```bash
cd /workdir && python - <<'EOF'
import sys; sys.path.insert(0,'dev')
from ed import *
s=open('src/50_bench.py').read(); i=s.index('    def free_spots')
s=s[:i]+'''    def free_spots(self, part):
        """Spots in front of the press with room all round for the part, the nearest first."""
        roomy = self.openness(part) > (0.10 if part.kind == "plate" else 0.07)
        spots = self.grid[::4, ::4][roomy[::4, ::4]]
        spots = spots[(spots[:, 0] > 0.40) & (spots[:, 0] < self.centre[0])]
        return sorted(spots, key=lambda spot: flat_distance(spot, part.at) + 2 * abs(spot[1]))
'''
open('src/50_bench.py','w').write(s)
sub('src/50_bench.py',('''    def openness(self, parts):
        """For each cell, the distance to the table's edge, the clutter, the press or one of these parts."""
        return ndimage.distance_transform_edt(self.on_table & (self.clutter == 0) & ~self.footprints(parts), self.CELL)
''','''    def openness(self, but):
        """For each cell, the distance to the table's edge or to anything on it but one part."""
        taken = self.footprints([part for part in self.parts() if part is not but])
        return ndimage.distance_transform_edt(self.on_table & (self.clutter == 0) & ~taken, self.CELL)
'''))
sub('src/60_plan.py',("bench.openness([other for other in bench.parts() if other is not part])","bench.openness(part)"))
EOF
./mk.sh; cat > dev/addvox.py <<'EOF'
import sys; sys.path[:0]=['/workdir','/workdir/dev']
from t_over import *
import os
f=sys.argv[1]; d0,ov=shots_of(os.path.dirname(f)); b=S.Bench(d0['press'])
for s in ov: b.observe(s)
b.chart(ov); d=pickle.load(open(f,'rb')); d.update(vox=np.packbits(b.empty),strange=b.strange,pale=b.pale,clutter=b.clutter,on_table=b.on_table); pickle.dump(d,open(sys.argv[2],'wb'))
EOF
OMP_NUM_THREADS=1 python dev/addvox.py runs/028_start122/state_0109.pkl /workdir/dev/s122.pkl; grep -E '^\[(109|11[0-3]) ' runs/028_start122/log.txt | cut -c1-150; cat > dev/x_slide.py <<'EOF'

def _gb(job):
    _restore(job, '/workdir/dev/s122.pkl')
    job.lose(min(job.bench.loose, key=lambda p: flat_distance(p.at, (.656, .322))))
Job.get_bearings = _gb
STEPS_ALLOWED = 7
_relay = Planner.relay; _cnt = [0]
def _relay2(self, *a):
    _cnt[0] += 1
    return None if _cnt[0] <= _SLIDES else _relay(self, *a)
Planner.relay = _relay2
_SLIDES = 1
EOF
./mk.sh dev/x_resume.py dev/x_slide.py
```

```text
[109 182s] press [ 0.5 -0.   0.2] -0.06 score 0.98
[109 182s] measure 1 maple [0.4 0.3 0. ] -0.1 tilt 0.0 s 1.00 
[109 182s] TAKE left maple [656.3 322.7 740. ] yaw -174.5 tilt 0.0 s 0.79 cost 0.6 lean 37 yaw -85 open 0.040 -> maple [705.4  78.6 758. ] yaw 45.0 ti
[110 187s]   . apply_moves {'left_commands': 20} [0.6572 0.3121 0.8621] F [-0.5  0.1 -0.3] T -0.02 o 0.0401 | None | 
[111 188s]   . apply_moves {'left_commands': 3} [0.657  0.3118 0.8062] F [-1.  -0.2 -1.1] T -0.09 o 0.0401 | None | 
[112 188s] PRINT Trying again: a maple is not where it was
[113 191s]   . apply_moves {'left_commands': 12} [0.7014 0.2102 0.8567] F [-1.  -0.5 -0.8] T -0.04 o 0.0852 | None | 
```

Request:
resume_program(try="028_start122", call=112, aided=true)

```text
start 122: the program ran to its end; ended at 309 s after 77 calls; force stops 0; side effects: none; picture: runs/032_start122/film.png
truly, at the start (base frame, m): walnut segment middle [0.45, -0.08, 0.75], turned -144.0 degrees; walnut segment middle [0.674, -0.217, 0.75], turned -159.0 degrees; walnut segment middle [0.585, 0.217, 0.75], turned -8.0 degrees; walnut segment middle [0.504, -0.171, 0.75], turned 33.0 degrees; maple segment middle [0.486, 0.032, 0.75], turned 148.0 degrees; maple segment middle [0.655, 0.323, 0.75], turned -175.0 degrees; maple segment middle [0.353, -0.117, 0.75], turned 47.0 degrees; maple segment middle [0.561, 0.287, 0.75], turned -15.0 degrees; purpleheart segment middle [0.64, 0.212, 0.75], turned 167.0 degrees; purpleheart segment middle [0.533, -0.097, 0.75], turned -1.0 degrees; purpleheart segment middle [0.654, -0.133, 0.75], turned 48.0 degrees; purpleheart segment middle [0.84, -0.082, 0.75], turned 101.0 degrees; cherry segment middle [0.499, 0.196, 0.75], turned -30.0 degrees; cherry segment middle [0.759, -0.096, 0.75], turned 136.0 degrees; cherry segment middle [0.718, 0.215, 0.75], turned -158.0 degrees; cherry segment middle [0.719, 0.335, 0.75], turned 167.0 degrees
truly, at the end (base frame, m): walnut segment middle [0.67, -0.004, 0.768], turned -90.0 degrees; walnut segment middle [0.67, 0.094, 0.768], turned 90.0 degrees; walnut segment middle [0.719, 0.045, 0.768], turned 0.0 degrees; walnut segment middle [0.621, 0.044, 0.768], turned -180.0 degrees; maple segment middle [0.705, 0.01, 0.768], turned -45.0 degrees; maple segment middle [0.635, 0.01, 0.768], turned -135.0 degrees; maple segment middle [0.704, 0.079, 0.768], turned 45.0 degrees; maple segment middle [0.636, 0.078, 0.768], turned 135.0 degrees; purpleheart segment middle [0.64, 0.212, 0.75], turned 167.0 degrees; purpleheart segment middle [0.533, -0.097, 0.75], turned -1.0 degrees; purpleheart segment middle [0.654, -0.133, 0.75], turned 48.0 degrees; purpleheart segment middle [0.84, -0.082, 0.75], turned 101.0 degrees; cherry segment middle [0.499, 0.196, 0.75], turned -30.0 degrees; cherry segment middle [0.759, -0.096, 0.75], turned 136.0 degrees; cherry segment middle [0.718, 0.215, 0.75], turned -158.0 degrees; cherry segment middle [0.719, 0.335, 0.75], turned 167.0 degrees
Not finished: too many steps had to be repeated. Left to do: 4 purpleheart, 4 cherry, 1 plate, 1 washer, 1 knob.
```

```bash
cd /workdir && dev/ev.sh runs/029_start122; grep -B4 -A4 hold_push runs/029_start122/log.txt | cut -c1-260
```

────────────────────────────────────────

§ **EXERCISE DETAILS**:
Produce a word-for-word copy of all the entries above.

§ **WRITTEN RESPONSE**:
```bash
cd /workdir && python - <<'EOF'
import sys; sys.path.insert(0,'dev')
from ed import *
s=open('src/50_bench.py').read(); i=s.index('    def free_spots')
s=s[:i]+'''    def free_spots(self, part):
        """Spots in front of the press with room all round for the part, the nearest first."""
        roomy = self.openness(part) > (0.10 if part.kind == "plate" else 0.07)
        spots = self.grid[::4, ::4][roomy[::4, ::4]]
        spots = spots[(spots[:, 0] > 0.40) & (spots[:, 0] < self.centre[0])]
        return sorted(spots, key=lambda spot: flat_distance(spot, part.at) + 2 * abs(spot[1]))
'''
open('src/50_bench.py','w').write(s)
sub('src/50_bench.py',('''    def openness(self, parts):
        """For each cell, the distance to the table's edge, the clutter, the press or one of these parts."""
        return ndimage.distance_transform_edt(self.on_table & (self.clutter == 0) & ~self.footprints(parts), self.CELL)
''','''    def openness(self, but):
        """For each cell, the distance to the table's edge or to anything on it but one part."""
        taken = self.footprints([part for part in self.parts() if part is not but])
        return ndimage.distance_transform_edt(self.on_table & (self.clutter == 0) & ~taken, self.CELL)
'''))
sub('src/60_plan.py',("bench.openness([other for other in bench.parts() if other is not part])","bench.openness(part)"))
EOF
./mk.sh; cat > dev/addvox.py <<'EOF'
import sys; sys.path[:0]=['/workdir','/workdir/dev']
from t_over import *
import os
f=sys.argv[1]; d0,ov=shots_of(os.path.dirname(f)); b=S.Bench(d0['press'])
for s in ov: b.observe(s)
b.chart(ov); d=pickle.load(open(f,'rb')); d.update(vox=np.packbits(b.empty),strange=b.strange,pale=b.pale,clutter=b.clutter,on_table=b.on_table); pickle.dump(d,open(sys.argv[2],'wb'))
EOF
OMP_NUM_THREADS=1 python dev/addvox.py runs/028_start122/state_0109.pkl /workdir/dev/s122.pkl; grep -E '^\[(109|11[0-3]) ' runs/028_start122/log.txt | cut -c1-150; cat > dev/x_slide.py <<'EOF'

def _gb(job):
    _restore(job, '/workdir/dev/s122.pkl')
    job.lose(min(job.bench.loose, key=lambda p: flat_distance(p.at, (.656, .322))))
Job.get_bearings = _gb
STEPS_ALLOWED = 7
_relay = Planner.relay; _cnt = [0]
def _relay2(self, *a):
    _cnt[0] += 1
    return None if _cnt[0] <= _SLIDES else _relay(self, *a)
Planner.relay = _relay2
_SLIDES = 1
EOF
./mk.sh dev/x_resume.py dev/x_slide.py
```

```text
[109 182s] press [ 0.5 -0.   0.2] -0.06 score 0.98
[109 182s] measure 1 maple [0.4 0.3 0. ] -0.1 tilt 0.0 s 1.00 
[109 182s] TAKE left maple [656.3 322.7 740. ] yaw -174.5 tilt 0.0 s 0.79 cost 0.6 lean 37 yaw -85 open 0.040 -> maple [705.4  78.6 758. ] yaw 45.0 ti
[110 187s]   . apply_moves {'left_commands': 20} [0.6572 0.3121 0.8621] F [-0.5  0.1 -0.3] T -0.02 o 0.0401 | None | 
[111 188s]   . apply_moves {'left_commands': 3} [0.657  0.3118 0.8062] F [-1.  -0.2 -1.1] T -0.09 o 0.0401 | None | 
[112 188s] PRINT Trying again: a maple is not where it was
[113 191s]   . apply_moves {'left_commands': 12} [0.7014 0.2102 0.8567] F [-1.  -0.5 -0.8] T -0.04 o 0.0852 | None | 
```

Request:
resume_program(try="028_start122", call=112, aided=true)

```text
start 122: the program ran to its end; ended at 309 s after 77 calls; force stops 0; side effects: none; picture: runs/032_start122/film.png
truly, at the start (base frame, m): walnut segment middle [0.45, -0.08, 0.75], turned -144.0 degrees; walnut segment middle [0.674, -0.217, 0.75], turned -159.0 degrees; walnut segment middle [0.585, 0.217, 0.75], turned -8.0 degrees; walnut segment middle [0.504, -0.171, 0.75], turned 33.0 degrees; maple segment middle [0.486, 0.032, 0.75], turned 148.0 degrees; maple segment middle [0.655, 0.323, 0.75], turned -175.0 degrees; maple segment middle [0.353, -0.117, 0.75], turned 47.0 degrees; maple segment middle [0.561, 0.287, 0.75], turned -15.0 degrees; purpleheart segment middle [0.64, 0.212, 0.75], turned 167.0 degrees; purpleheart segment middle [0.533, -0.097, 0.75], turned -1.0 degrees; purpleheart segment middle [0.654, -0.133, 0.75], turned 48.0 degrees; purpleheart segment middle [0.84, -0.082, 0.75], turned 101.0 degrees; cherry segment middle [0.499, 0.196, 0.75], turned -30.0 degrees; cherry segment middle [0.759, -0.096, 0.75], turned 136.0 degrees; cherry segment middle [0.718, 0.215, 0.75], turned -158.0 degrees; cherry segment middle [0.719, 0.335, 0.75], turned 167.0 degrees
truly, at the end (base frame, m): walnut segment middle [0.67, -0.004, 0.768], turned -90.0 degrees; walnut segment middle [0.67, 0.094, 0.768], turned 90.0 degrees; walnut segment middle [0.719, 0.045, 0.768], turned 0.0 degrees; walnut segment middle [0.621, 0.044, 0.768], turned -180.0 degrees; maple segment middle [0.705, 0.01, 0.768], turned -45.0 degrees; maple segment middle [0.635, 0.01, 0.768], turned -135.0 degrees; maple segment middle [0.704, 0.079, 0.768], turned 45.0 degrees; maple segment middle [0.636, 0.078, 0.768], turned 135.0 degrees; purpleheart segment middle [0.64, 0.212, 0.75], turned 167.0 degrees; purpleheart segment middle [0.533, -0.097, 0.75], turned -1.0 degrees; purpleheart segment middle [0.654, -0.133, 0.75], turned 48.0 degrees; purpleheart segment middle [0.84, -0.082, 0.75], turned 101.0 degrees; cherry segment middle [0.499, 0.196, 0.75], turned -30.0 degrees; cherry segment middle [0.759, -0.096, 0.75], turned 136.0 degrees; cherry segment middle [0.718, 0.215, 0.75], turned -158.0 degrees; cherry segment middle [0.719, 0.335, 0.75], turned 167.0 degrees
Not finished: too many steps had to be repeated. Left to do: 4 purpleheart, 4 cherry, 1 plate, 1 washer, 1 knob.
```

```bash
cd /workdir && dev/ev.sh runs/029_start122; grep -B4 -A4 hold_push runs/029_start122/log.txt | cut -c1-260
```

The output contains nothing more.